Selama ada di sosial media, saya kadang lupa kalau apapun yang ada di sana dikurasi. Saya tahu, tapi kadang—benar-benar—lupa. Saya sendiri paham konsep itu dan saya tahu bagaimana memainkannya. Saya sedang melakukan hal enggak keren di pagi hari, anggaplah menyetrika pakaian sambil upload foto throwback tentang liburan indah di Bali. Sebagian dari itu memang keinginan untuk kembali ke Bali dan liburan lagi. Tapi—ini yang sulit diakui—sebagian juga keinginan untuk—ya Tuhan ini sulit—memperlihatkan; saya ke Bali, loh!  Pakai business class! Business class yang didapat dari random upgrade, tapi enggak ditulis, kan, hahahaaa….

Saya belajar moto jadi saya tahu bagaimana mengambil point of view. Saya mengerti bagaimana ‘memotong’ sesuatu yang awalnya enggak indah, menjadi indah. Saya ini berbahaya … untuk orang yang melihat sosial media saya dan belum mengenal saya dan juga berbahaya untuk diri saya sendiri, sebenarnya. Saya jadi punya standar yang saya tahu—bisa jadi—enggak akan bisa saya capai tapi saya membuat seolah-olah itu bisa saya capai. Standar ilusi. Yang kalau dilihat orang lain, bisa jadi mereka menganggap itu memang standar yang sudah saya capai dan membuat mereka ingin mencapai juga. Bahaya.

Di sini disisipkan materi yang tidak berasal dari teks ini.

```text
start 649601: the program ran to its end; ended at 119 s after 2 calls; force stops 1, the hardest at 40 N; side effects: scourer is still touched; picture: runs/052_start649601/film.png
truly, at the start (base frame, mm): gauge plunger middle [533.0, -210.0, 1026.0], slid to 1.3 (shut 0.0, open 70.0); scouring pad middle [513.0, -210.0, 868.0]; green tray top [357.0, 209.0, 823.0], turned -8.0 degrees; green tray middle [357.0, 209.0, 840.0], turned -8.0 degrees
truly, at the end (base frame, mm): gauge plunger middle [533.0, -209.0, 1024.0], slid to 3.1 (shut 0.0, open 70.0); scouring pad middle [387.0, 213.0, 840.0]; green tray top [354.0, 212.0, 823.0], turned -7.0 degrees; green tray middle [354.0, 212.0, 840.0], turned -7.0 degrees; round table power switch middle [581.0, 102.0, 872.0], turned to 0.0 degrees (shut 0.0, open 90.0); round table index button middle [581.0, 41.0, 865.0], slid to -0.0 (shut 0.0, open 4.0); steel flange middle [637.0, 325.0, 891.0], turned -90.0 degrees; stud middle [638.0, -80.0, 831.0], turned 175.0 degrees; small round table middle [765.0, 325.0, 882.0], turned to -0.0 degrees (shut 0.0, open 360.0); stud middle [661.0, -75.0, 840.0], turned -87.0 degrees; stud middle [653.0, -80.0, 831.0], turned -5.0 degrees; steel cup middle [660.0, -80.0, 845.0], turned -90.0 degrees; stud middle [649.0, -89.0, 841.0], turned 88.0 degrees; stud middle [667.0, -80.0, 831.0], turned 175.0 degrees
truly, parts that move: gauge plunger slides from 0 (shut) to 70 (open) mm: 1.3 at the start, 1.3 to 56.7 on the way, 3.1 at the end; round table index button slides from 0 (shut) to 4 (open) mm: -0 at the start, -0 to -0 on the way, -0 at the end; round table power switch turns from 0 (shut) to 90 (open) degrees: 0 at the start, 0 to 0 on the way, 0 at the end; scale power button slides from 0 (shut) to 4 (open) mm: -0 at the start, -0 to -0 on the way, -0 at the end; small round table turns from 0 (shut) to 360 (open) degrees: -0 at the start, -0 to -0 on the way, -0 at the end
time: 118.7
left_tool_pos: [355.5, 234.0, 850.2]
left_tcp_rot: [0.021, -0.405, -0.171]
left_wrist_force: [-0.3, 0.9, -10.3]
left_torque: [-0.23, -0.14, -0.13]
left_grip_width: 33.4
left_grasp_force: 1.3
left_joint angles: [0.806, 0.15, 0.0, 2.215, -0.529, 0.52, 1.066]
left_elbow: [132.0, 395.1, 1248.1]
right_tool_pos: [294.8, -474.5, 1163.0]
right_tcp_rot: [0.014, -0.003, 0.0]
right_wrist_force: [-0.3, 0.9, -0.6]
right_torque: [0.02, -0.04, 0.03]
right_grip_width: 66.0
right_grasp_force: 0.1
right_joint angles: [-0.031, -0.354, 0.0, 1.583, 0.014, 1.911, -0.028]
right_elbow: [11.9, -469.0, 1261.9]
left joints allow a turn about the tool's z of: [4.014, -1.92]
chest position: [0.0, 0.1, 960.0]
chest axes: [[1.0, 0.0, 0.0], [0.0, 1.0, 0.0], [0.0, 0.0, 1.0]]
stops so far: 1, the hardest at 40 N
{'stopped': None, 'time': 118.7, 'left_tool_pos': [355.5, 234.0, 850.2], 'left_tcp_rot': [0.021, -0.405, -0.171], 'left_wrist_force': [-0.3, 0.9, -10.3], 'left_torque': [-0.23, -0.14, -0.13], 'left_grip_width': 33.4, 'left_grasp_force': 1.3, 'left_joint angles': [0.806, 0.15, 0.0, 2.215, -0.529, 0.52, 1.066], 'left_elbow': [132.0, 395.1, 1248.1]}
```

Ini juga yang kemudian membuat saya jadi ingin menata ulang hubungan saya dengan sosial media. Mau dibawa ke mana? Caranya seperti apa? Bagaimana caranya saya menunjukkan sesuatu yang nyaris mendekati kehidupan saya yang apa-adanya tapi enggak sampai nelangsa banget juga, gitu. Misalnya, pagi ini saya dibelikan bubur ayam oleh si Tuan. Lalu saya sibuk ini-itu dan lupa makan sampai sore. Saya makan sambil menelepon (karena luangnya hanya waktu itu) dan bubur ayamnya mungkin sudah menjelang basi. Saya lapar. Saya makan juga. Kalau tadi saya upload foto di Instagram, pastilah foto itu akan jadi foto bubur ayam yang menggoda selera—percayalah. Saya punya kemampuan mengambil foto seindah itu. Yang enggak terlihat difoto itu; bubur ayamnya baru dimakan setengah hari kemudian, menjelang basi, dingin, dan saya sekarang cemas bakalan sakit perut besok. Lebih banyak nelangsanya, kan? Hahahaaa.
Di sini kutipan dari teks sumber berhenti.